EDITOR--Hilditch was diagnosed as having Addison's disease 40 years ago, when blood tests were more expensive and less frequently used for general screening than they are now.[1] Her experience that the disease was not diagnosed until she was near death is, however, still common to many patients today and prompts the remark that "Getting diagnosed is the hardest part of this disease."
Early detection of Addison's disease is not easy: non-specific symptoms and fatigue may be overlaid by signs of depression (as is also the case with hypothyroidism). Some patients never develop the full classical triad of hyperpigmentation, hypotension, and hyponatraemia. The nature of the disease also means that patients who have struggled with subclinical symptoms for years as their adrenal function deteriorates suddenly become vulnerable to a crisis when they meet flu or another illness which they no longer have the adrenal reserves to combat. Some patients report having been admitted to hospital with a crisis more than once before their disease is diagnosed.
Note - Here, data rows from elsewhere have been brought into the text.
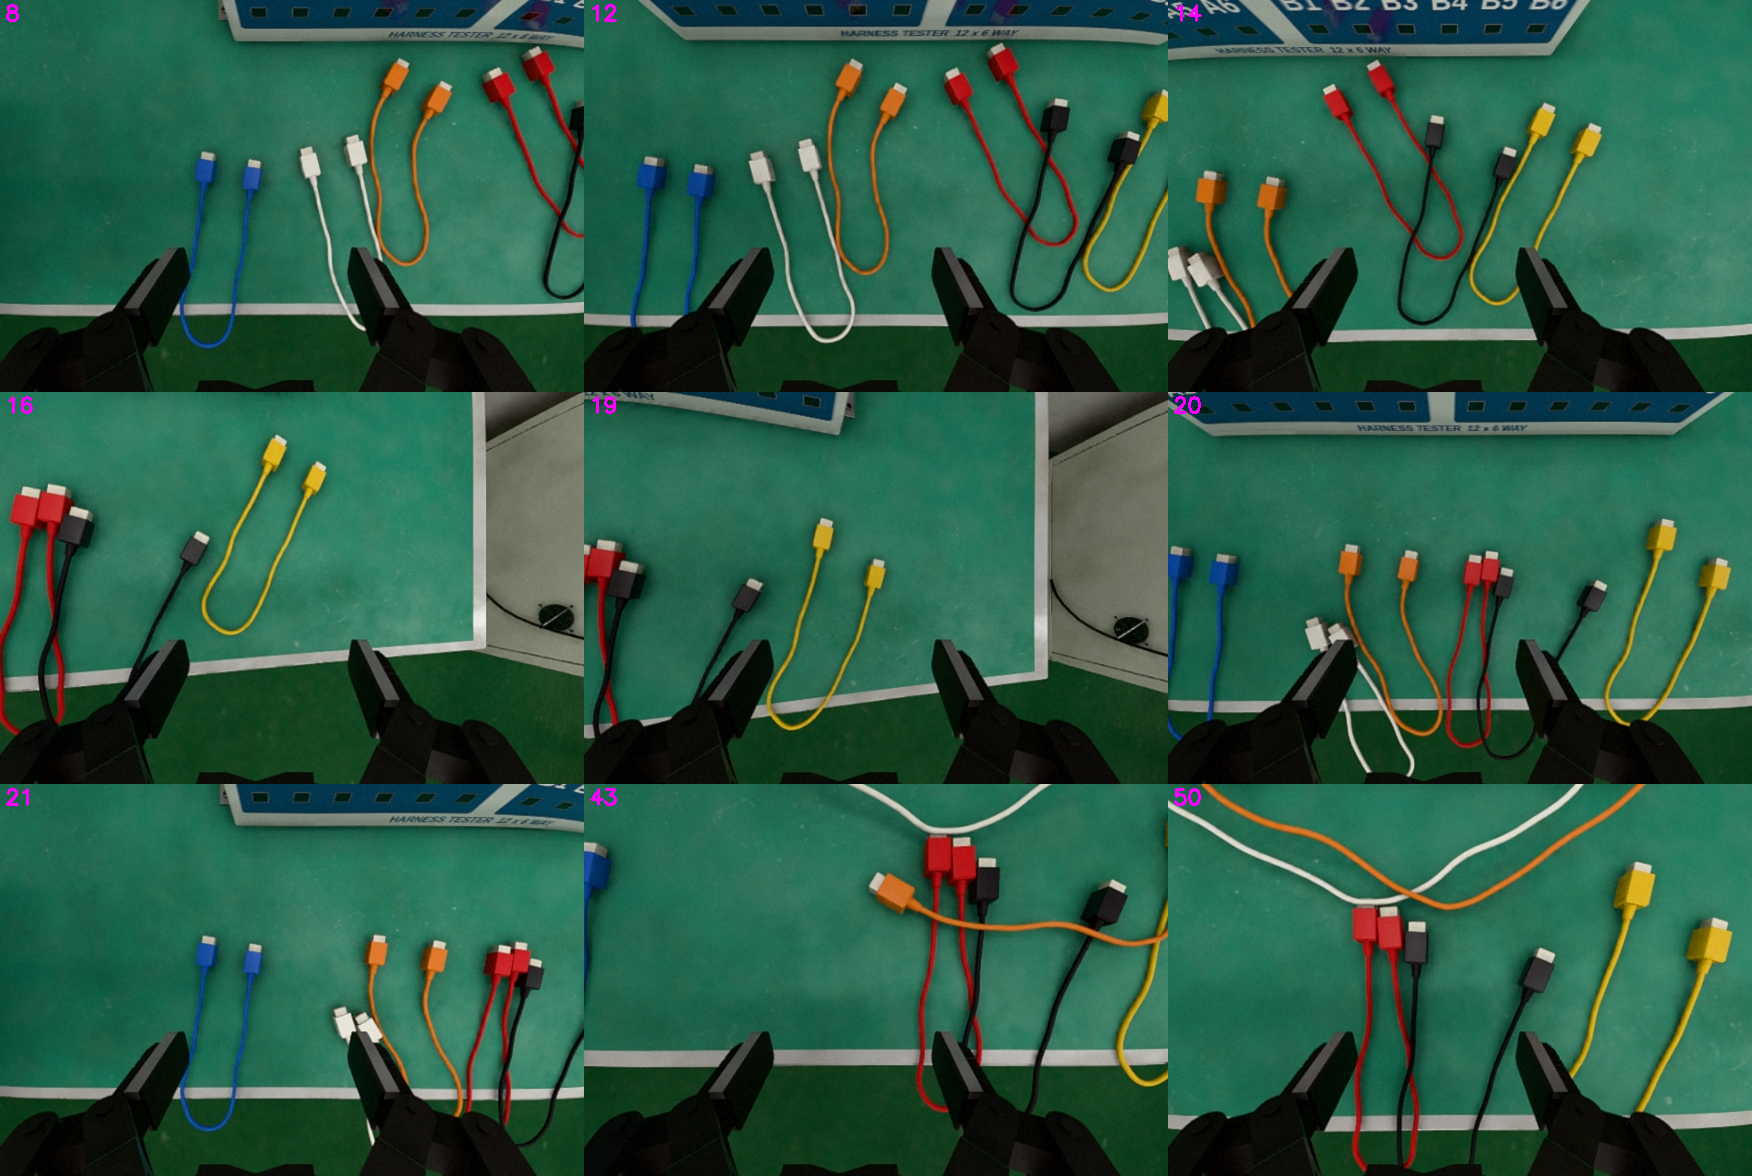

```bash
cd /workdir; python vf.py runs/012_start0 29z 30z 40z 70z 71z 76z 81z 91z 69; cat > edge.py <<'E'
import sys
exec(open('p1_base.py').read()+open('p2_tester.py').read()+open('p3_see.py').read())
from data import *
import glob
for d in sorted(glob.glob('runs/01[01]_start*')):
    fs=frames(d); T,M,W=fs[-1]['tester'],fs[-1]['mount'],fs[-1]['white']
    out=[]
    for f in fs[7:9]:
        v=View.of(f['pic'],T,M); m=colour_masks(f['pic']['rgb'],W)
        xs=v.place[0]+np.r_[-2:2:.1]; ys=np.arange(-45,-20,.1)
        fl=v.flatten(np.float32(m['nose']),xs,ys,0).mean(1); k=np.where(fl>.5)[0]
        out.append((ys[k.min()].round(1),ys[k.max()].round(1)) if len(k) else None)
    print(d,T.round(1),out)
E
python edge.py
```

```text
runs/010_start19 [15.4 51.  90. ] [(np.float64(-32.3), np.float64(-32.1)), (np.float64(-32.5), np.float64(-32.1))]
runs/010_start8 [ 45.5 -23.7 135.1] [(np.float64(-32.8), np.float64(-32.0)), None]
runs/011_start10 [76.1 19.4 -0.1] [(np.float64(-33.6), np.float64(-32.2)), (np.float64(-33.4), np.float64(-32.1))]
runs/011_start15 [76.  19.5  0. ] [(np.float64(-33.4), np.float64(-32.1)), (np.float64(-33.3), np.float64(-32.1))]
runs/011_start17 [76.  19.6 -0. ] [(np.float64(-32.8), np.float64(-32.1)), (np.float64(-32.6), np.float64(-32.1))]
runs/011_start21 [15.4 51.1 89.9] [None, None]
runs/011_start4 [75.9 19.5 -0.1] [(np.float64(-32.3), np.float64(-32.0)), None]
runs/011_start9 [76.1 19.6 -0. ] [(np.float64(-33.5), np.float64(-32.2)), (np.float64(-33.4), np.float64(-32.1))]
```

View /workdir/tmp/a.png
In some cases, the reluctance of medical practitioners to consider an uncommon cause of disease remains a factor in late diagnosis. It is only four years since a Lesson of the Week in the BMJ documented the deaths of two young patients whose Addison's disease was not diagnosed until necropsy.[2] The first of these deaths took place in hospital; simple screening tests had raised Addison's disease as a possibility but were not acted on.
Addison's disease is relatively cheap and simple to treat. Our hope is that, by raising awareness of the condition, patients like Hilditch do not have to live with poor and deteriorating health until such time as an Addisonian crisis requiring admission to hospital prompts diagnosis.
Sarah Baker editorial director Concise Business To Business Information, Cheltenham GL54 5HD
Deana Kenward coordinator UK Addison's Disease Self-Help Group, 21 George Street, Guildford GU1 4NP
Katherine G White human resources consultant 97 Leith Mansions, Grantully Road, London W9 1LJ kgwhite@netcomuk.co.uk
On behalf of the UK Addison's Disease Self-Help Group.
[1] Hilditch K. My Addison's disease. BMJ 2000;321:645. (9 September.)
[2] Brosnan CM, Gowing NFC. Lesson of the Week: Addison's disease. BMJ 1996;312:1085-7.